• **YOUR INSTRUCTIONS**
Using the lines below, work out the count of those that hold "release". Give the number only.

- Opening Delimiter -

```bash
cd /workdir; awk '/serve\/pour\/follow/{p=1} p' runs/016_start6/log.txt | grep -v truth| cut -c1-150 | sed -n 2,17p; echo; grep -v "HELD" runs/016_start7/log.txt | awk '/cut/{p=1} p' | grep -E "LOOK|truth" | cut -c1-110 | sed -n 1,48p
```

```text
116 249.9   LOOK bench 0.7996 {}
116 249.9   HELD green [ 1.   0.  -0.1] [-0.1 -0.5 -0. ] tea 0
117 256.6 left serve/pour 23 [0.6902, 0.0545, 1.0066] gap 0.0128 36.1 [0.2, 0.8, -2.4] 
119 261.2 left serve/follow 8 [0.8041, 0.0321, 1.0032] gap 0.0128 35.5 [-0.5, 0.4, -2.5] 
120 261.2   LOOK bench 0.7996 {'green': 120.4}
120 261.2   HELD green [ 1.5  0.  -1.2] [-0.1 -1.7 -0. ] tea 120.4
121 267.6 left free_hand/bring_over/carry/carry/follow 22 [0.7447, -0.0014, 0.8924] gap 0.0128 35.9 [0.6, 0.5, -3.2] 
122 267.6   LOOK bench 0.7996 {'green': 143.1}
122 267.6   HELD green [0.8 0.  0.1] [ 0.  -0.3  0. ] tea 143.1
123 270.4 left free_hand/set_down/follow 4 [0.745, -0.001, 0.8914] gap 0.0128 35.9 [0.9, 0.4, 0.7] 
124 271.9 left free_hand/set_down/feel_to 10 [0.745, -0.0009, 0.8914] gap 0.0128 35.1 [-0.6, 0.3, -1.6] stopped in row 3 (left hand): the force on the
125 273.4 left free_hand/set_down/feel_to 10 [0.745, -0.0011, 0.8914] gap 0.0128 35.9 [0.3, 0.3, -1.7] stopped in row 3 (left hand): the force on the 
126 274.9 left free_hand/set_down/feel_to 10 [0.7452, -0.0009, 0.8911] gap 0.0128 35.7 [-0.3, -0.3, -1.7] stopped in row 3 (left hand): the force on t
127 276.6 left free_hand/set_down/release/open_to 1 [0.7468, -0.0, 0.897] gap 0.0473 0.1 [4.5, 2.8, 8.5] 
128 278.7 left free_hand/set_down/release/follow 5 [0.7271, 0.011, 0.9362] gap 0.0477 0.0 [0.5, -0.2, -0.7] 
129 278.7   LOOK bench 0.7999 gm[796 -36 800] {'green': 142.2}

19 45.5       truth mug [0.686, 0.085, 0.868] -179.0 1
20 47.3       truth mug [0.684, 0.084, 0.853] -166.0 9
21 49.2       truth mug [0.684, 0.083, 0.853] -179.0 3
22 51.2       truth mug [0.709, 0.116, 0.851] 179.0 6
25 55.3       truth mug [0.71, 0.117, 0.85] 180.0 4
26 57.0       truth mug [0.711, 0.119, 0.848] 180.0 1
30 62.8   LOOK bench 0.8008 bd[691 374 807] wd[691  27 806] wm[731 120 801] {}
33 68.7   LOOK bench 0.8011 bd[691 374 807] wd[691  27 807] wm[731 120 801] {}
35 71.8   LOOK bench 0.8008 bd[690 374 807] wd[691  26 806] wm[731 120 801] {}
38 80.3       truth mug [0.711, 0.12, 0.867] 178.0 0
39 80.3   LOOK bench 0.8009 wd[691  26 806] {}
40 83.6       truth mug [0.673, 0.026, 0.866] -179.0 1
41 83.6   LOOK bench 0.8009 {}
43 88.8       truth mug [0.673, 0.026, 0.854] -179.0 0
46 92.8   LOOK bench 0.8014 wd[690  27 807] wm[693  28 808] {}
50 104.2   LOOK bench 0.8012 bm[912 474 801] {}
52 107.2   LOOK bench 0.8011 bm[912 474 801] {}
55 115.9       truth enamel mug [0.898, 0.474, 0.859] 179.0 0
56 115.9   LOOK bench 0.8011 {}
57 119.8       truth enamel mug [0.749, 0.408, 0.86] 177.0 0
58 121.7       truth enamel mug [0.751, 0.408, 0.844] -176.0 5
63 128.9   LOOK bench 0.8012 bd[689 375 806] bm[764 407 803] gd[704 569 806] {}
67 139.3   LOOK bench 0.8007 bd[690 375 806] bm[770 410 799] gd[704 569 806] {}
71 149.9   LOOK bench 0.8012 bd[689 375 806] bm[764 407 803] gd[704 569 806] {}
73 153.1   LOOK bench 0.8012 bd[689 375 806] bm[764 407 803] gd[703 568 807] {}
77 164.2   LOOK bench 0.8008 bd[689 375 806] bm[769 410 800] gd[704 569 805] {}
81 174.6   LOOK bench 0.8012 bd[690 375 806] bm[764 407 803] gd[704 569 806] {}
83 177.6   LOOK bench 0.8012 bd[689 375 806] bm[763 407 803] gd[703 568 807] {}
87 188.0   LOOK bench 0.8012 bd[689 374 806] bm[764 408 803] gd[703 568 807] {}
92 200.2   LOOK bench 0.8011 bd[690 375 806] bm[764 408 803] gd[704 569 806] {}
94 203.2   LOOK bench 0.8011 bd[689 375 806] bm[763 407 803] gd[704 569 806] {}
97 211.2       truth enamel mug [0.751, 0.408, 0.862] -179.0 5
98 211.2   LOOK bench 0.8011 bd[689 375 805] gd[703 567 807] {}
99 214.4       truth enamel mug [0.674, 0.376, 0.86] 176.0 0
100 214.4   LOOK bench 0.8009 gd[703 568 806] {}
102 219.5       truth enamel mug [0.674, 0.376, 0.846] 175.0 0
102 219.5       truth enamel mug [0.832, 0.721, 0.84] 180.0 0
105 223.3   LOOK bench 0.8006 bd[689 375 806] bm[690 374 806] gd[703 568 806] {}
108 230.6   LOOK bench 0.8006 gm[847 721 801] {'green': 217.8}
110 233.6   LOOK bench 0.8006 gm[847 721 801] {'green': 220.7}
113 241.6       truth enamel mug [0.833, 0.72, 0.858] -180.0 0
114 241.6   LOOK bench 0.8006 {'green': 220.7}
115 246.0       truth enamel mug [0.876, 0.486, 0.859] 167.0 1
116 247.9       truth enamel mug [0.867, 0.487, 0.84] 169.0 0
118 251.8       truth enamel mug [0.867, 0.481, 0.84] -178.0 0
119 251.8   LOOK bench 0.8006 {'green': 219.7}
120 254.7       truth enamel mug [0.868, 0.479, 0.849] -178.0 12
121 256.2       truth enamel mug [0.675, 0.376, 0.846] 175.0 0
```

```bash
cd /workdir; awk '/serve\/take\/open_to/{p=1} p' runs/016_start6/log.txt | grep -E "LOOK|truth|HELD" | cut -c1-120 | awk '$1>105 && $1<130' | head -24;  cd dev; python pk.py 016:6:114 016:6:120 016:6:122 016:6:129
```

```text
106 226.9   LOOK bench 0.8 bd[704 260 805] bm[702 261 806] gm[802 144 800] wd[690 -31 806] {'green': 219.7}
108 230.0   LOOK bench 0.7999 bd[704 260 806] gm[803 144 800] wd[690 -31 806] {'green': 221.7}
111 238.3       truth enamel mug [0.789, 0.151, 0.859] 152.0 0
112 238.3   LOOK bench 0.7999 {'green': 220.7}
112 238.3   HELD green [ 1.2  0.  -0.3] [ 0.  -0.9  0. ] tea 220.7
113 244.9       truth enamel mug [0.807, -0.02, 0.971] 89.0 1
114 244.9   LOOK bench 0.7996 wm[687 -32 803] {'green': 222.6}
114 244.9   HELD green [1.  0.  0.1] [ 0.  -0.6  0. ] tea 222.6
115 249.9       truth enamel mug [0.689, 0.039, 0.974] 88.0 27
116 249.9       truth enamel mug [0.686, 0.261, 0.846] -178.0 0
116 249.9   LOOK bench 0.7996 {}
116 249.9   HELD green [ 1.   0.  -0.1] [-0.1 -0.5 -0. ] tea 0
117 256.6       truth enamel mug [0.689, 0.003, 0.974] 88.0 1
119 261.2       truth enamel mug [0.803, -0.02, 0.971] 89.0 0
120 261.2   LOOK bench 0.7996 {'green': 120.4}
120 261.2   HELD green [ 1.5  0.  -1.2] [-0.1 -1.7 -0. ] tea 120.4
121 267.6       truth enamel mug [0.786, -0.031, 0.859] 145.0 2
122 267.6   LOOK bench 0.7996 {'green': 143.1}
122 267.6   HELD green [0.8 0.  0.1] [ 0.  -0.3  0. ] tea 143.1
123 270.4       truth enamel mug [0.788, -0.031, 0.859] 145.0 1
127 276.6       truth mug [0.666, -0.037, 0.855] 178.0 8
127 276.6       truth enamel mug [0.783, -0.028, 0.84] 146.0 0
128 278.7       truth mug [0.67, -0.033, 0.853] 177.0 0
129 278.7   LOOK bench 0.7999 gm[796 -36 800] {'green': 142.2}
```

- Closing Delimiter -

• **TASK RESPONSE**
2